3) Confirm that maintenance fees were timely paid. In the U.S., maintenance fees are due every four years after a patent grants for up to a total of 12 years (i.e., three total payments). If a maintenance fee is not timely paid, it can still be paid with an additional surcharge for up to six months. If the maintenance fee is not paid by the surcharge deadline, then the patent expires. However, if the failure to pay was unintentional, the USPTO provides a mechanism to revive the patent that includes payment of the maintenance fee plus additional fees (currently $850 for a small or micro-entity and $1,700 for a large entity) and certain affirmations by the applicant. If the petition is filed within two years of the expiration of the patent, the petition can be filed electronically and is automatically granted.

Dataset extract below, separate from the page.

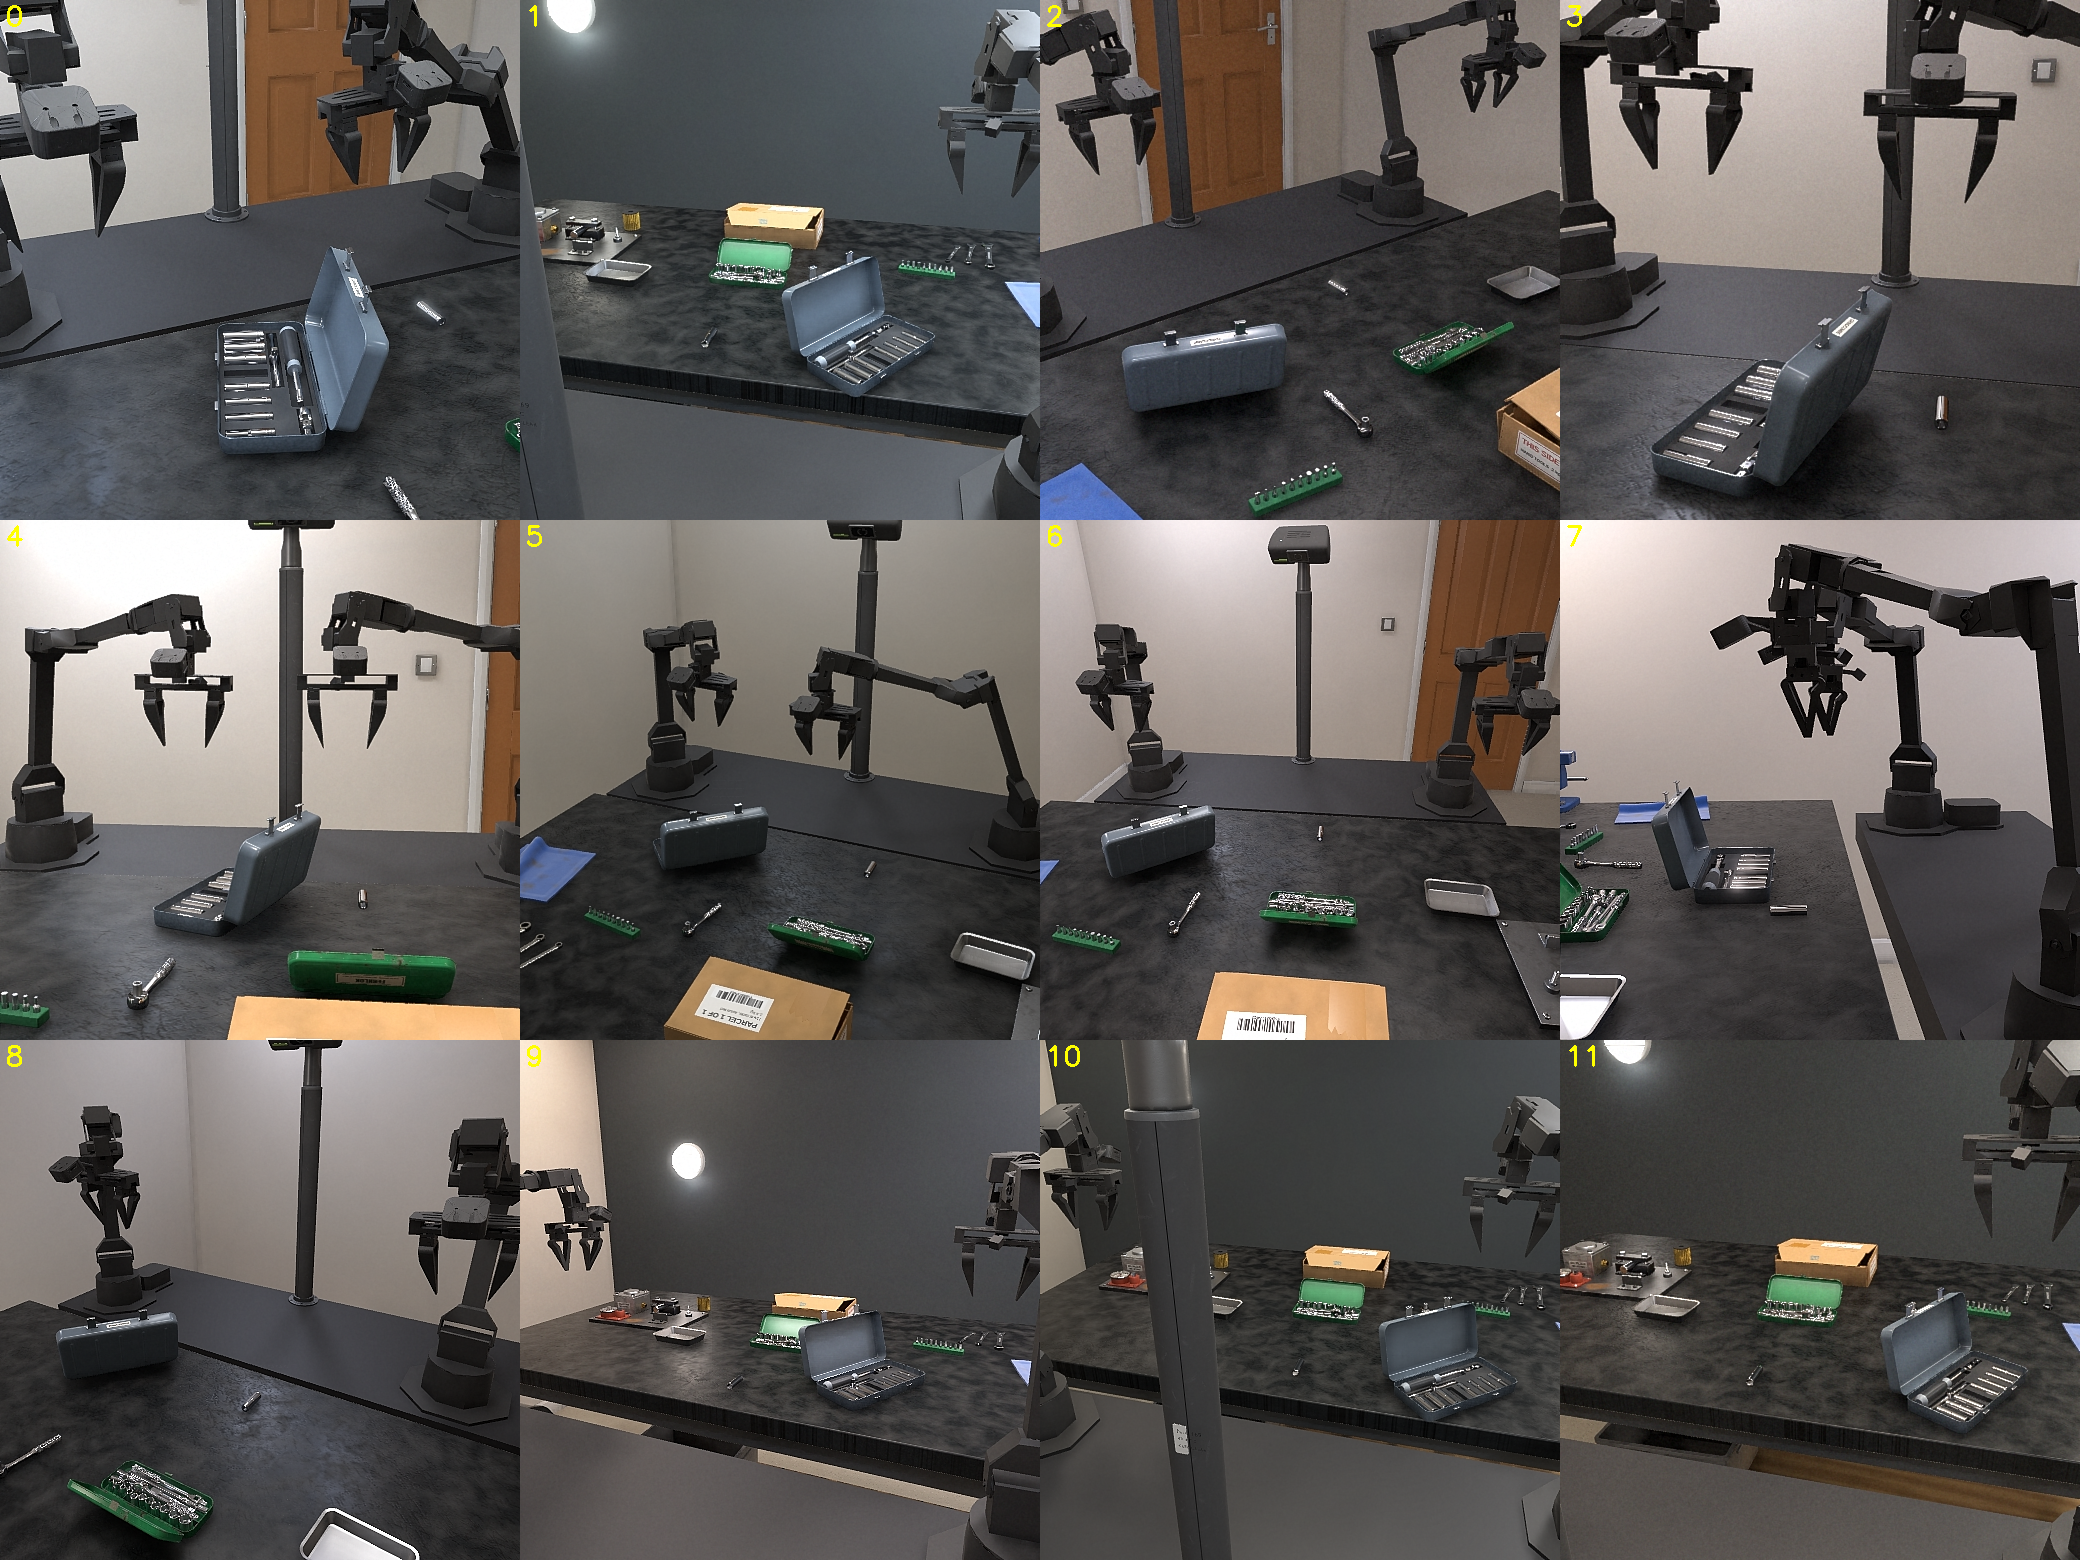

However, the USPTO can request additional information explaining the basis for the missed payment.

During due diligence, you should check the USPTO’s database to confirm that all relevant maintenance fees were timely paid. If your company will assume responsibility for future maintenance fee payments, you should ensure that these deadlines are added to your docket, or to the docket of your annuity payment service (e.g. CPA, CPI, etc.). The same should be done for all foreign patents and patent applications. For many jurisdictions, annuity fees, which are similar to maintenance fees in non-US countries, are due both while a patent application is pending, and after it grants. In some jurisdictions, such as in Japan, there is no mechanism to revive a patent if it expires due to a missed annuity payment.

Whether the patent due diligence will uncover a significant issue is unpredictable. Therefore communicating with patent counsel early in the negotiations can provide you with greater flexibility to resolve any issue, revise the terms of the agreement, or, if necessary, walk away from the deal before significant investments are made.

This article is for informational purposes and is not intended to constitute legal advice.